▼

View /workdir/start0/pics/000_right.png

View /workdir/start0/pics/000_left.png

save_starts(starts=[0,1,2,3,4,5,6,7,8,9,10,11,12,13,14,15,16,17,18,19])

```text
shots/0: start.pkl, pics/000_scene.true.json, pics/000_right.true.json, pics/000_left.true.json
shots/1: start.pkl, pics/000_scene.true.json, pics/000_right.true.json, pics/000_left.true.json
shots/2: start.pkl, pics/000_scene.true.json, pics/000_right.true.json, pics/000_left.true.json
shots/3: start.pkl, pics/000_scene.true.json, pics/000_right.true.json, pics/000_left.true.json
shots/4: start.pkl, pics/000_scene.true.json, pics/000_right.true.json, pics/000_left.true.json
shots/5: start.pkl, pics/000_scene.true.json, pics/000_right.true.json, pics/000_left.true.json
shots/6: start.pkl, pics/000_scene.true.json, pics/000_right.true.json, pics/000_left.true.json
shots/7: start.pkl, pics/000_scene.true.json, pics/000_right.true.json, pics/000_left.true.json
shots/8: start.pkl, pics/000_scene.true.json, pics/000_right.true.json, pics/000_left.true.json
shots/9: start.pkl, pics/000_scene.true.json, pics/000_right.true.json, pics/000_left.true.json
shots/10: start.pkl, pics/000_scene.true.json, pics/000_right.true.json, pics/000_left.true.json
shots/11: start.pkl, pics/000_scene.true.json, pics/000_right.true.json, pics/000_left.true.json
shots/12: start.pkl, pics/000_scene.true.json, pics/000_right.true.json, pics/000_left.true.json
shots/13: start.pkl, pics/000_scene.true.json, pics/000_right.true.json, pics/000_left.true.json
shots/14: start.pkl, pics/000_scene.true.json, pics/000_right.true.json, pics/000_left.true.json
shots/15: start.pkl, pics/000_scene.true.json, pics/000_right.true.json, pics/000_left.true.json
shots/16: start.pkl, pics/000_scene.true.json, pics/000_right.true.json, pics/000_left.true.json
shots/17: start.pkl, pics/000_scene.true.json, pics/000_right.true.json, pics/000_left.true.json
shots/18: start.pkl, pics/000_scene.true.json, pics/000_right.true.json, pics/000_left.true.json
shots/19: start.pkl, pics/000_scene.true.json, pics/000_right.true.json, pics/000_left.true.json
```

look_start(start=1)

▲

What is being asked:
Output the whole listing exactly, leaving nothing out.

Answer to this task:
View /workdir/start0/pics/000_right.png

View /workdir/start0/pics/000_left.png

save_starts(starts=[0,1,2,3,4,5,6,7,8,9,10,11,12,13,14,15,16,17,18,19])

```text
shots/0: start.pkl, pics/000_scene.true.json, pics/000_right.true.json, pics/000_left.true.json
shots/1: start.pkl, pics/000_scene.true.json, pics/000_right.true.json, pics/000_left.true.json
shots/2: start.pkl, pics/000_scene.true.json, pics/000_right.true.json, pics/000_left.true.json
shots/3: start.pkl, pics/000_scene.true.json, pics/000_right.true.json, pics/000_left.true.json
shots/4: start.pkl, pics/000_scene.true.json, pics/000_right.true.json, pics/000_left.true.json
shots/5: start.pkl, pics/000_scene.true.json, pics/000_right.true.json, pics/000_left.true.json
shots/6: start.pkl, pics/000_scene.true.json, pics/000_right.true.json, pics/000_left.true.json
shots/7: start.pkl, pics/000_scene.true.json, pics/000_right.true.json, pics/000_left.true.json
shots/8: start.pkl, pics/000_scene.true.json, pics/000_right.true.json, pics/000_left.true.json
shots/9: start.pkl, pics/000_scene.true.json, pics/000_right.true.json, pics/000_left.true.json
shots/10: start.pkl, pics/000_scene.true.json, pics/000_right.true.json, pics/000_left.true.json
shots/11: start.pkl, pics/000_scene.true.json, pics/000_right.true.json, pics/000_left.true.json
shots/12: start.pkl, pics/000_scene.true.json, pics/000_right.true.json, pics/000_left.true.json
shots/13: start.pkl, pics/000_scene.true.json, pics/000_right.true.json, pics/000_left.true.json
shots/14: start.pkl, pics/000_scene.true.json, pics/000_right.true.json, pics/000_left.true.json
shots/15: start.pkl, pics/000_scene.true.json, pics/000_right.true.json, pics/000_left.true.json
shots/16: start.pkl, pics/000_scene.true.json, pics/000_right.true.json, pics/000_left.true.json
shots/17: start.pkl, pics/000_scene.true.json, pics/000_right.true.json, pics/000_left.true.json
shots/18: start.pkl, pics/000_scene.true.json, pics/000_right.true.json, pics/000_left.true.json
shots/19: start.pkl, pics/000_scene.true.json, pics/000_right.true.json, pics/000_left.true.json
```

look_start(start=1)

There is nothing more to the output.